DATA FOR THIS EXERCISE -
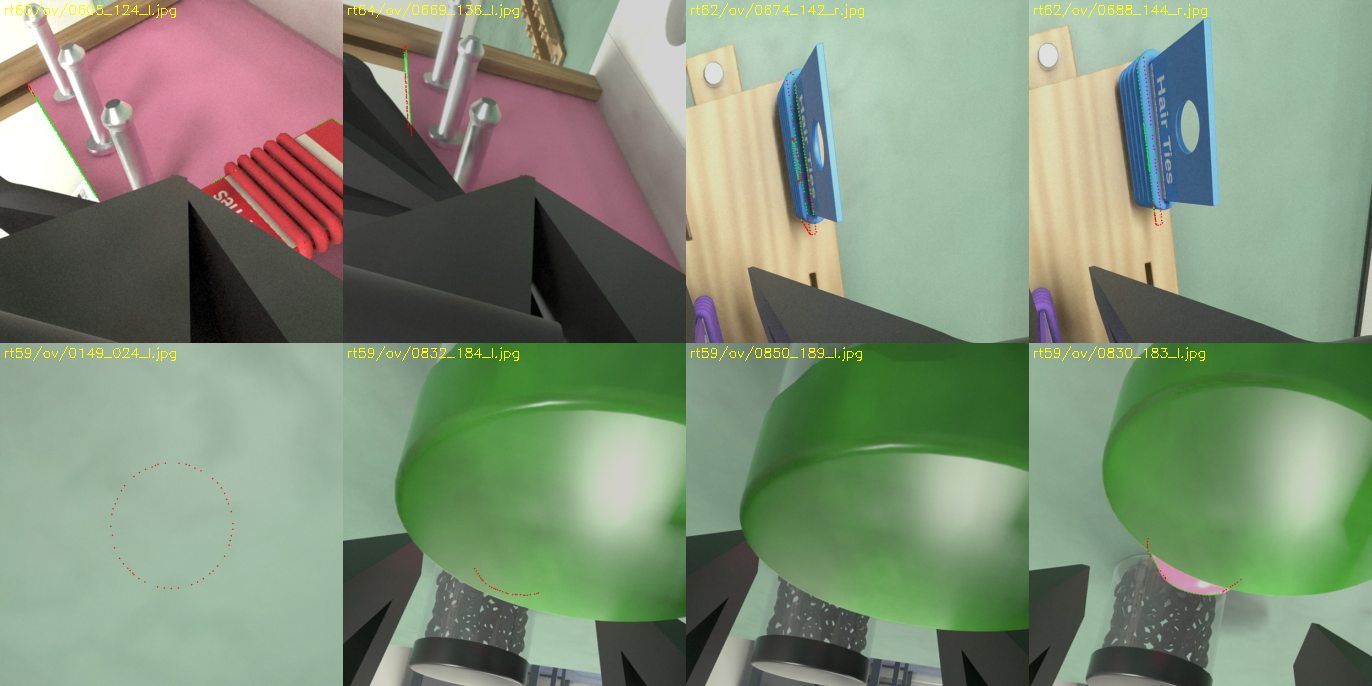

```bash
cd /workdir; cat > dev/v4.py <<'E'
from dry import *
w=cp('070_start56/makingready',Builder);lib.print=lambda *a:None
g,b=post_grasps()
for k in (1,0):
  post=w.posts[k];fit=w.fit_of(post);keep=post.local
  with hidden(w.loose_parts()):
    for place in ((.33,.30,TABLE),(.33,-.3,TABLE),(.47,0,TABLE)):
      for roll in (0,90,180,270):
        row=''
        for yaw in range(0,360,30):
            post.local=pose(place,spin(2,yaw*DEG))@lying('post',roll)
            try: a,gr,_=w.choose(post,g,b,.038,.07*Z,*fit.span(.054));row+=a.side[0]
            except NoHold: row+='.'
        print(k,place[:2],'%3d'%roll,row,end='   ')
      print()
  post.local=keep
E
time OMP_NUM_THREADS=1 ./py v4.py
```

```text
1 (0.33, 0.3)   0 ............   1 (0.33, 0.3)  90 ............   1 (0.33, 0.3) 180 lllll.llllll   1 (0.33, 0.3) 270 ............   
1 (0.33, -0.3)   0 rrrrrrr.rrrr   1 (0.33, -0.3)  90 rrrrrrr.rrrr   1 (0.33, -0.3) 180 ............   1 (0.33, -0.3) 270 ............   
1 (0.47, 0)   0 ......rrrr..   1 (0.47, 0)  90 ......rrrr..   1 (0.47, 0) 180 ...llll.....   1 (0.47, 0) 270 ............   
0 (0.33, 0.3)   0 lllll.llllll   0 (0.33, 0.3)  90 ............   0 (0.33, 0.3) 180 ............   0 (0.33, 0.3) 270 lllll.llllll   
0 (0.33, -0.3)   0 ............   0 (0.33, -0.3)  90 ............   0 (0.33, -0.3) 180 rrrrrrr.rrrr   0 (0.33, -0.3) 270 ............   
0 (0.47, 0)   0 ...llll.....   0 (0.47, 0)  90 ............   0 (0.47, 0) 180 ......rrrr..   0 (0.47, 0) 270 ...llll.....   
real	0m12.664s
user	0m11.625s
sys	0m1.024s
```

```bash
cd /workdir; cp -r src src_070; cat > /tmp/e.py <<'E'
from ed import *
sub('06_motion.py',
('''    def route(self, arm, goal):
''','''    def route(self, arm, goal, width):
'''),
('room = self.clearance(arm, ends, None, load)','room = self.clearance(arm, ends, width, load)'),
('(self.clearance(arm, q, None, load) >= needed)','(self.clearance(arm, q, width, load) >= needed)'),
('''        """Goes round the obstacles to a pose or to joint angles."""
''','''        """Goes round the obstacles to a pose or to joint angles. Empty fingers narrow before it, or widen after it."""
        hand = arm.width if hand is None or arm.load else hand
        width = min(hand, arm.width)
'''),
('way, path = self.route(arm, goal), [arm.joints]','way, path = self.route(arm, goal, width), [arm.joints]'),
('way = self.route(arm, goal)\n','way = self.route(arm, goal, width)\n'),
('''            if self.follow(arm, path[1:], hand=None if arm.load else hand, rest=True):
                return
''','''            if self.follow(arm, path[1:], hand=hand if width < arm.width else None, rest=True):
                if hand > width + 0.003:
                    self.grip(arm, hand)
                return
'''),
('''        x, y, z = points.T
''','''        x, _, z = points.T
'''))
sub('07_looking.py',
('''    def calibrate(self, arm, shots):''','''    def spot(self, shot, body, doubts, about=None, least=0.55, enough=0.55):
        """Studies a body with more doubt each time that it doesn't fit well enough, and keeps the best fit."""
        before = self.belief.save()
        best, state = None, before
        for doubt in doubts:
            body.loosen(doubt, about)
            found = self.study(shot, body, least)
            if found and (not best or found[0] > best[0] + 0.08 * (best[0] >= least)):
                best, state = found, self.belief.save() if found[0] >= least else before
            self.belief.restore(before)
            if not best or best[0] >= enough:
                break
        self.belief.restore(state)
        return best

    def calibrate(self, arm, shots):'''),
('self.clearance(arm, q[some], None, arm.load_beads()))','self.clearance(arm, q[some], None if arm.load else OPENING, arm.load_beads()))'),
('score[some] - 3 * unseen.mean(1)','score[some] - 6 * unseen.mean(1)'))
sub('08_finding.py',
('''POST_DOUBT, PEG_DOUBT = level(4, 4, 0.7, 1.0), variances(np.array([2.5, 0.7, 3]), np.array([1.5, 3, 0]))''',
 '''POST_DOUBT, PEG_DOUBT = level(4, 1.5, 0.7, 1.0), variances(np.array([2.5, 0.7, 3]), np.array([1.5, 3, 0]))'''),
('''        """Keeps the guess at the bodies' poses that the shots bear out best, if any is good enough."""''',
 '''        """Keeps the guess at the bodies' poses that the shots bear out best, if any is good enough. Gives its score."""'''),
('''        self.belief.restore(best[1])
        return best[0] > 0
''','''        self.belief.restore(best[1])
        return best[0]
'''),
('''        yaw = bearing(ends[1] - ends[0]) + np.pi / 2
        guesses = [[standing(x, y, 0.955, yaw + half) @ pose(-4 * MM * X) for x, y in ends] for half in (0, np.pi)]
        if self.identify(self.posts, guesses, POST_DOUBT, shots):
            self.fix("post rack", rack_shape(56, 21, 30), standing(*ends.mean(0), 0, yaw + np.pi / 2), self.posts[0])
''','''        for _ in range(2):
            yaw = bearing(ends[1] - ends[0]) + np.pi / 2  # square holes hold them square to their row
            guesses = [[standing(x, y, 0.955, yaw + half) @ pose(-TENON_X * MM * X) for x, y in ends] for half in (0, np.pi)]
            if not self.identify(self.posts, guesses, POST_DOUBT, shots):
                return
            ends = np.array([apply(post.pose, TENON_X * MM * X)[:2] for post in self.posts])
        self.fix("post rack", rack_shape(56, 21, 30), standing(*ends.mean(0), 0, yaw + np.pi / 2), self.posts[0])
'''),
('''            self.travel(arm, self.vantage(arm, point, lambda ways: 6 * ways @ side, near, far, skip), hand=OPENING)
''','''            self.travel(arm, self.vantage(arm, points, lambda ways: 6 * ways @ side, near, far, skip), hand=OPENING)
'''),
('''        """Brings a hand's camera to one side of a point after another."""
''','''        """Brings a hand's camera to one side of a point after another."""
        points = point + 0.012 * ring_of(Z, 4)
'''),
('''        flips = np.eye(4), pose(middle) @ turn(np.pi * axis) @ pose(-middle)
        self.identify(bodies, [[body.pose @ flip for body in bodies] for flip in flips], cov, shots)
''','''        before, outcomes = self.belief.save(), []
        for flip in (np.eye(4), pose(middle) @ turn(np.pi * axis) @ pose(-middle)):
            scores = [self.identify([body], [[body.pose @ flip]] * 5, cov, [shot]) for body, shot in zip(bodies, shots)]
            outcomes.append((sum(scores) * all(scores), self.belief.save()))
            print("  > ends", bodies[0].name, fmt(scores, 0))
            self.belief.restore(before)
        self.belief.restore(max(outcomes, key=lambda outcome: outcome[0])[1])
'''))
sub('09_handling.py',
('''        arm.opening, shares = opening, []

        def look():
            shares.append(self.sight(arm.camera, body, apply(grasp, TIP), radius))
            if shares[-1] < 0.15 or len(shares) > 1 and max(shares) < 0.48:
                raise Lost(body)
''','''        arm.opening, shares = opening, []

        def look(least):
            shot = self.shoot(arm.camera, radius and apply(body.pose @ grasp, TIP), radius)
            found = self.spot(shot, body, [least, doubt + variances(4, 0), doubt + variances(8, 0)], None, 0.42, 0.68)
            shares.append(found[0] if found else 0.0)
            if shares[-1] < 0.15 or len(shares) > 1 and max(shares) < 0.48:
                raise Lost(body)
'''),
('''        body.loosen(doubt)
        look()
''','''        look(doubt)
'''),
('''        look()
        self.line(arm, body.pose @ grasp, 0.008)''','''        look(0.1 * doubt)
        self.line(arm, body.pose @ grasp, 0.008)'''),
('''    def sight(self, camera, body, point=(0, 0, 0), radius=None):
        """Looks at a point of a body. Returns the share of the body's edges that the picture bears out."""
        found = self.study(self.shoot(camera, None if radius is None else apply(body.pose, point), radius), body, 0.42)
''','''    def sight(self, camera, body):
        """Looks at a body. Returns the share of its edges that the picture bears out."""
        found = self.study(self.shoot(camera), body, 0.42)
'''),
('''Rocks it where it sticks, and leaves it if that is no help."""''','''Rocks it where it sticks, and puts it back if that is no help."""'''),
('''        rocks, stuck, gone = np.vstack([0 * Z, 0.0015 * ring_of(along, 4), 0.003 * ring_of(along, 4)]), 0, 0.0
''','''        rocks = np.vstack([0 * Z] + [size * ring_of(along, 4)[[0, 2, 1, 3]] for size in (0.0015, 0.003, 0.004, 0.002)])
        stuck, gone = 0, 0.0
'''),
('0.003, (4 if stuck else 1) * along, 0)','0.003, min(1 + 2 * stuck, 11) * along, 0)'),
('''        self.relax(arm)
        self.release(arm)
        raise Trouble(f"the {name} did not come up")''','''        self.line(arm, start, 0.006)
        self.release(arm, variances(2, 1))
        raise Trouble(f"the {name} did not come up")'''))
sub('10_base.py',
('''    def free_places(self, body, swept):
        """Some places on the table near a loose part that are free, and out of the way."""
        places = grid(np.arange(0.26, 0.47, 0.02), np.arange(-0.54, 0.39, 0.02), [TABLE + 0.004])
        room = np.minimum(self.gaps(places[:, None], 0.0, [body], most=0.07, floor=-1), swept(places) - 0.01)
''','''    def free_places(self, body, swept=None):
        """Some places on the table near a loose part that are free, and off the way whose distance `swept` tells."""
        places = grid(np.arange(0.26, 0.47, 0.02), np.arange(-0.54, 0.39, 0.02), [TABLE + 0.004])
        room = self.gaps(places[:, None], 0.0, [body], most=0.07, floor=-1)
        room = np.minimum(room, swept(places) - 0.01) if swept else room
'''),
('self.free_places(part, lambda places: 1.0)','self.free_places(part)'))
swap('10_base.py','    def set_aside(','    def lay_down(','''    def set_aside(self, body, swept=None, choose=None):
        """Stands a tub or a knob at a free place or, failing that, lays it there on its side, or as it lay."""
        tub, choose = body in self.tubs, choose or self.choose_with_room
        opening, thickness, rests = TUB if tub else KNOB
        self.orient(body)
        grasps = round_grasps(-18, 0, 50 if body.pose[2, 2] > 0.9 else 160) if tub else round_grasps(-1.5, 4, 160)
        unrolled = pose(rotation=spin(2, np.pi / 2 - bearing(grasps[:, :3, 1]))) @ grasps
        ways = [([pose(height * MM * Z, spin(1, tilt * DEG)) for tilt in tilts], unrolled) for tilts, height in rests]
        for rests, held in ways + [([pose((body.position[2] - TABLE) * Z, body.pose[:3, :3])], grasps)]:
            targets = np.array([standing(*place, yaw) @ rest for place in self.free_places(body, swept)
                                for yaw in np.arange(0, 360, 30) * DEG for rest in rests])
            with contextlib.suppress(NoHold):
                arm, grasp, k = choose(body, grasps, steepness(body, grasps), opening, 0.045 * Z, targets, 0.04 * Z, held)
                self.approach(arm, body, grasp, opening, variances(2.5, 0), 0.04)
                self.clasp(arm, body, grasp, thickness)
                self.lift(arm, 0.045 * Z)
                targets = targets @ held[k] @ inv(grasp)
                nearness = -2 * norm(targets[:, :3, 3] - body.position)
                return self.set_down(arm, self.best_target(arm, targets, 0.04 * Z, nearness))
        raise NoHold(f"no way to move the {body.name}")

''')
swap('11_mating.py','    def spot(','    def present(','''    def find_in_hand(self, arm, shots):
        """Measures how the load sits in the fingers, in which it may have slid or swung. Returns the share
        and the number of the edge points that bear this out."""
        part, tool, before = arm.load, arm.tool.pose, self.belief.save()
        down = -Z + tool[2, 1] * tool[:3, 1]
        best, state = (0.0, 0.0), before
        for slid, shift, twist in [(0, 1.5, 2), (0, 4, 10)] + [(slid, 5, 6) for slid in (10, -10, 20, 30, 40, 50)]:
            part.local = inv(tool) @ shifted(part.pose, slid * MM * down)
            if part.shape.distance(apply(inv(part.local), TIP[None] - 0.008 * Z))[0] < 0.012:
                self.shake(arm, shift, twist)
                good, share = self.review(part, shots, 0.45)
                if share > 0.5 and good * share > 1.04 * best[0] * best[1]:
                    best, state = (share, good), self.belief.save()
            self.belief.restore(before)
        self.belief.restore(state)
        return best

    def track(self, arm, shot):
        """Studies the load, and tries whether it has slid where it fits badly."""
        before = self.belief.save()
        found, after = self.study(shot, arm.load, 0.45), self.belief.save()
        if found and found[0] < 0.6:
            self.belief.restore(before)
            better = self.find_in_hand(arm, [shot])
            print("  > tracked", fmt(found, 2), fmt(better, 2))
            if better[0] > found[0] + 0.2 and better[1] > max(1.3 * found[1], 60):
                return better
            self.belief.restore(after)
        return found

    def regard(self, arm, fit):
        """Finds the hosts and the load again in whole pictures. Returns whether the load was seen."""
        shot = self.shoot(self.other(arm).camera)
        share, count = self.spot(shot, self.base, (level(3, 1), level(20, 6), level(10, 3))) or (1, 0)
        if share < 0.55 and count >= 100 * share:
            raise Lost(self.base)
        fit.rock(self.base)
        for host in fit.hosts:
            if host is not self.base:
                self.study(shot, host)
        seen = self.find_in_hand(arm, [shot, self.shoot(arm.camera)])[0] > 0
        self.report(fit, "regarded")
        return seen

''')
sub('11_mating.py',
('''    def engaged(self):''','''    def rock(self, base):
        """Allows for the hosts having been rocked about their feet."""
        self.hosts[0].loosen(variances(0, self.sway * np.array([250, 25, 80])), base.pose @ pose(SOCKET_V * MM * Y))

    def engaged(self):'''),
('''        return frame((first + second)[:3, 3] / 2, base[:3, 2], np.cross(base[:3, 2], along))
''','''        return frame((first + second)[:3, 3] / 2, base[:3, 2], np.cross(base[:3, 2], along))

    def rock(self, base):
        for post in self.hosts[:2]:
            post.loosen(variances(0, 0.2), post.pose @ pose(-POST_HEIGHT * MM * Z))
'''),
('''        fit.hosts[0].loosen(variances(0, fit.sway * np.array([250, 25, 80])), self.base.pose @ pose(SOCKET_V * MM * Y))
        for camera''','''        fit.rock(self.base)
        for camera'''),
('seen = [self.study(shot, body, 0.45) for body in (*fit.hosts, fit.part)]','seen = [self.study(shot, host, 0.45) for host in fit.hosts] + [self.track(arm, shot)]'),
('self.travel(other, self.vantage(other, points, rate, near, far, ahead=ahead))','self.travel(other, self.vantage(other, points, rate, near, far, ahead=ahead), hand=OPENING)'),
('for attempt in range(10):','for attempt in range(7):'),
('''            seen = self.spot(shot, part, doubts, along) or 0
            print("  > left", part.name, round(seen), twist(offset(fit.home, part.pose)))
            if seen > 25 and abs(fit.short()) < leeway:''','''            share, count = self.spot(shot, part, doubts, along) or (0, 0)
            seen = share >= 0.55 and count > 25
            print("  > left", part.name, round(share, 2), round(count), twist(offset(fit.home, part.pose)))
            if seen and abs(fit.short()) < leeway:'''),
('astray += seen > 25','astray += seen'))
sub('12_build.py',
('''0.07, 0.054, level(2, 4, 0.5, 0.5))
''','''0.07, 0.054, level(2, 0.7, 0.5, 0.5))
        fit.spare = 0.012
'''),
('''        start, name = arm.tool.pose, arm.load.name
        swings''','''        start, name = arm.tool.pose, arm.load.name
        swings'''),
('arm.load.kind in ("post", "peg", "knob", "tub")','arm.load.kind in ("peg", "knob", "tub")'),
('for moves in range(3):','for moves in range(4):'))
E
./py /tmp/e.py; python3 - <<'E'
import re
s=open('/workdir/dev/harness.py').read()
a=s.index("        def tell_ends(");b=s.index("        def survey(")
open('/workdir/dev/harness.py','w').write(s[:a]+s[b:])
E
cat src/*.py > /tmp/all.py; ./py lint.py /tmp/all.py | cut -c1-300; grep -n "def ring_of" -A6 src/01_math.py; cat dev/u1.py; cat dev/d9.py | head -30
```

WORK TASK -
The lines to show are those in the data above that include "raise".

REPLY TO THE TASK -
                raise Lost(body)
                raise Lost(body)
        raise Trouble(f"the {name} did not come up")''','''        self.line(arm, start, 0.006)
        raise Trouble(f"the {name} did not come up")'''))
        raise NoHold(f"no way to move the {body.name}")
            raise Lost(self.base)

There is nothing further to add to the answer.